Some assertions will always be outside the reach of any theorem prover. But there are ways around that:

• If the prover cannot prove a theorem (i.e., an assertion), it can tell the programmer what lemmas would help prove it. Then the programmer could add some of those lemmas to the code as assertions, and re-run the checker.
• A compiler pragma or command-line option could say that an unprovable assertion should just be trusted.
• Alternatively, an assertion that cannot be statically proven could be:
  • checked at run-time every time a function is invoked, or
  • accepted unless it can be disproven, or
  • tested against random inputs, or
  • all of the above.
• Assertion proving would probably be a time-consuming process, so proofs would have to be cached alongside the object files. A separate tool could be provided to browse the proof files and the strategies used to get them. The programmer could use that knowledge to add more lemma assertions to the code and improve the process.

But the gist of what I was saying is that the functional programming community should put their money where their mouth is. It's one thing to say that the well-typed Haskell program "just works", and quite another to have an actual proof.

You can prove just about anything for your functions by encoding the information into the type system. I don't want to give out spoilers for "Types and Programming Languages", but a type system is nothing more than a simplified automated proof assistant.

There already are type systems and encodings than can statically determine memory usage and other resource allocations like network usage. Region allocation is one good example of that.

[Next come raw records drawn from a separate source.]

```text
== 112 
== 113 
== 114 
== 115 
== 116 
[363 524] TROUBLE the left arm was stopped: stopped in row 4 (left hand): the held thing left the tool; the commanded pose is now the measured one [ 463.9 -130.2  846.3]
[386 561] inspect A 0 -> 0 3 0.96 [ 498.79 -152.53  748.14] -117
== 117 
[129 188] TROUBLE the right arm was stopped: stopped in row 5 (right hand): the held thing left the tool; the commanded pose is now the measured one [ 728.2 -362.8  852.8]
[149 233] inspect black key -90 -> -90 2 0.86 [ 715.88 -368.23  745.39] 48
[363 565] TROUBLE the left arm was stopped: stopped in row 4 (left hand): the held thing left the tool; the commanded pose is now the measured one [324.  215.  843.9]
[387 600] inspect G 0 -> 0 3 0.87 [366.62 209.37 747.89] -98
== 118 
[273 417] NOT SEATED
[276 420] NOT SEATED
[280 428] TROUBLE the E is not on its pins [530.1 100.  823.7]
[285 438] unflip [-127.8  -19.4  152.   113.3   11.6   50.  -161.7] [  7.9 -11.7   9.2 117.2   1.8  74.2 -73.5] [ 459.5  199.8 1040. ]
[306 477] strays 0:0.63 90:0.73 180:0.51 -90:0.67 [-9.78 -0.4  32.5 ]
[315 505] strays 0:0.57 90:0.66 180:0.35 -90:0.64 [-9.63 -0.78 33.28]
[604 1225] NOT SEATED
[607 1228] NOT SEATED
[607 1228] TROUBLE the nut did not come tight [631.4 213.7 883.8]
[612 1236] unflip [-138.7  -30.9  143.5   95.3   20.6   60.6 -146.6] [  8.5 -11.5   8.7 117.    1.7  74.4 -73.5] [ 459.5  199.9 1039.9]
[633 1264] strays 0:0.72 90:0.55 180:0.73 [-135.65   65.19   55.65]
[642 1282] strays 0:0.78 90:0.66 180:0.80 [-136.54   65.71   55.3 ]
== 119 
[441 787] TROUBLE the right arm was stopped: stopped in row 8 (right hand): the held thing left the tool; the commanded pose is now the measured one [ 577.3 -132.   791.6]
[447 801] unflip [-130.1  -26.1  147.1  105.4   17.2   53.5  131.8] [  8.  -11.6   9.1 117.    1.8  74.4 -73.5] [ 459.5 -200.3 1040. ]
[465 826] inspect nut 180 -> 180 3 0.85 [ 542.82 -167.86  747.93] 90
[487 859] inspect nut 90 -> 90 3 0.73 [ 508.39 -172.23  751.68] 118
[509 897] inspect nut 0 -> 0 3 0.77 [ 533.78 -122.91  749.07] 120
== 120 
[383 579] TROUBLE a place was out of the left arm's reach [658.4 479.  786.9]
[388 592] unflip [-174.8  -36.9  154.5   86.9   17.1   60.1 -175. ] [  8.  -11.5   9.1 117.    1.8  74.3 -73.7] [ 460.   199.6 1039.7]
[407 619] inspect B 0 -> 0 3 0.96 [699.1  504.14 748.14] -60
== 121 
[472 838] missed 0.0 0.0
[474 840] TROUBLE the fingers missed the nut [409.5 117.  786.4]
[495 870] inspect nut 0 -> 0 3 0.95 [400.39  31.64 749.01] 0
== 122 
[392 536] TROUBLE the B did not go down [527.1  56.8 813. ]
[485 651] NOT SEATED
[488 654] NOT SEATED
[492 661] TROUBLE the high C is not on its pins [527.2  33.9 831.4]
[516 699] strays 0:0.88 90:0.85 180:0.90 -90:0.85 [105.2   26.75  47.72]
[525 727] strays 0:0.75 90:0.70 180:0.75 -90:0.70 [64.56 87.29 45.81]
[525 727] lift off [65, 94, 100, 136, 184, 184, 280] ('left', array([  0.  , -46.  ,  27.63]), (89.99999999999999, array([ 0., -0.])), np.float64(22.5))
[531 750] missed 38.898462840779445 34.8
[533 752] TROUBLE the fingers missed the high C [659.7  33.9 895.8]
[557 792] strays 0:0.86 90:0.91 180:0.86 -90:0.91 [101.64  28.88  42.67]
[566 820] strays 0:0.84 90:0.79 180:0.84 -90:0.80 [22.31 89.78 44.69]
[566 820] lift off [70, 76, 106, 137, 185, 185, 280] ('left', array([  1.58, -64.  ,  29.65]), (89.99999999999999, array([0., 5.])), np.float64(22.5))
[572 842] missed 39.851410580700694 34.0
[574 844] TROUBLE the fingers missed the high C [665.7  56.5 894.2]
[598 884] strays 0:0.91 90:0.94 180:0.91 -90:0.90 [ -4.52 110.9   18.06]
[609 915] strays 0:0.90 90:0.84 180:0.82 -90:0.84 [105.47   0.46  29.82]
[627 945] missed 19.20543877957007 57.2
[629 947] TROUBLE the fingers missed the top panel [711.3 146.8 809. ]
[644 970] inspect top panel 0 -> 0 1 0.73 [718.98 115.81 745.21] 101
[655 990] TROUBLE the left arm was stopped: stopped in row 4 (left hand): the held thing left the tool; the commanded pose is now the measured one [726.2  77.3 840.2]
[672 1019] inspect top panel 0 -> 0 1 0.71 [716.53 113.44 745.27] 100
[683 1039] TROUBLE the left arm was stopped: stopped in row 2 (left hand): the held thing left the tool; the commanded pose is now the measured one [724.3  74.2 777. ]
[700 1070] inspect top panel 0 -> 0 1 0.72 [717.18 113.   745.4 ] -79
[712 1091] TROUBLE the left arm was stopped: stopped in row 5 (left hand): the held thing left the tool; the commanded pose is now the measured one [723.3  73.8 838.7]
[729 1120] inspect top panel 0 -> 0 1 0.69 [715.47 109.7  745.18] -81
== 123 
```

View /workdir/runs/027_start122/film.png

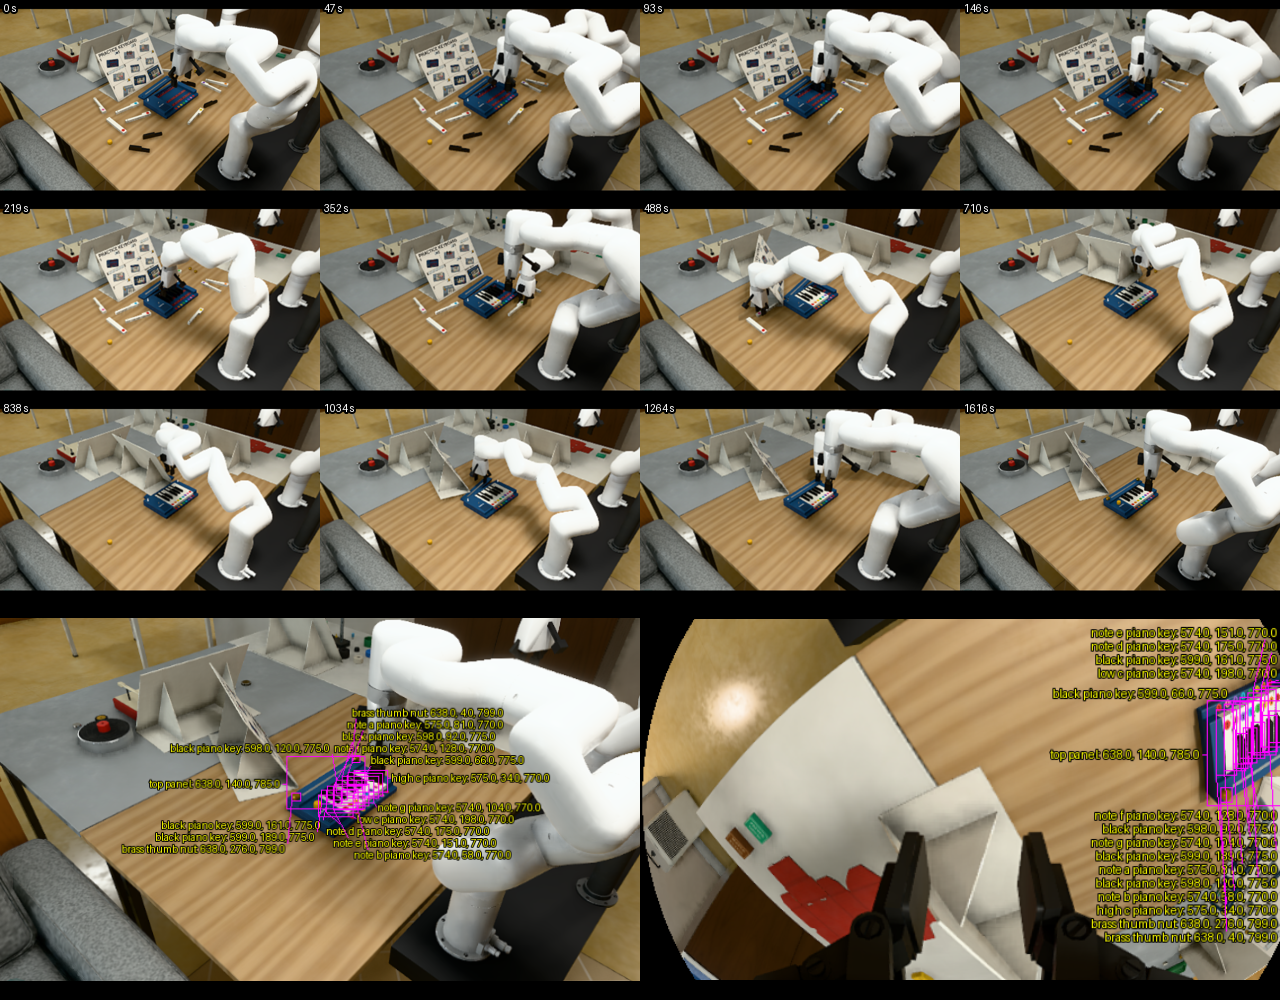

Epigram is one step closer to being provably correct. I seem to recall that Epigram always terminates, at the cost of not being Turing complete.

You may also want to investigate human directed automated proof programming. I've only heard of it, but it would probably work, according to the Curry-Howard isomorphism.

Your description of checks moved from compile time to run time is called 'soft typing'.



If you like this kind of thing, you'll like reading Types and Programming Languages by BC Pierce, and its sequel.

Personally, I believe the FP community has put their money where their mouth is... you can tie your program tightly onto a type system skeleton, or you can skip the whole thing and use Dynamics instead.

I don't think the restriction on termination necessarily implies not being turing complete (it just means that you can't write an OS or other "always on" program). There was a series of papers (and a disseration) in recent years about general recursion in Type Theory, though I don't remember off hand who wrote the stuff.

Additionally, i'd argue that all these other applications could be written if one relaxes the type system to allow the toplevel driver loop function to not be structurally recursive.

Part of my current research is exploring how to generalize cps and closure conversion style compilation to languages with dependent types. I'm actually giving a talk on it at this years Nordic Workshop on Programming Theory.

Benjamin's book's are really great stuff.

Uhm. That a language is turing complete means that it can do everything that can be done with a turing machine/lambda calculus. And as these can express non-terminating programs a language that always terminate is per definition not turing complete. Although you can of course discuss wether this really is a big hinderance or not. and if the restrictions on the language makes any terminating programs impossible.

But what I think you're after is EML which extends Standard ML to allow axioms in signatures.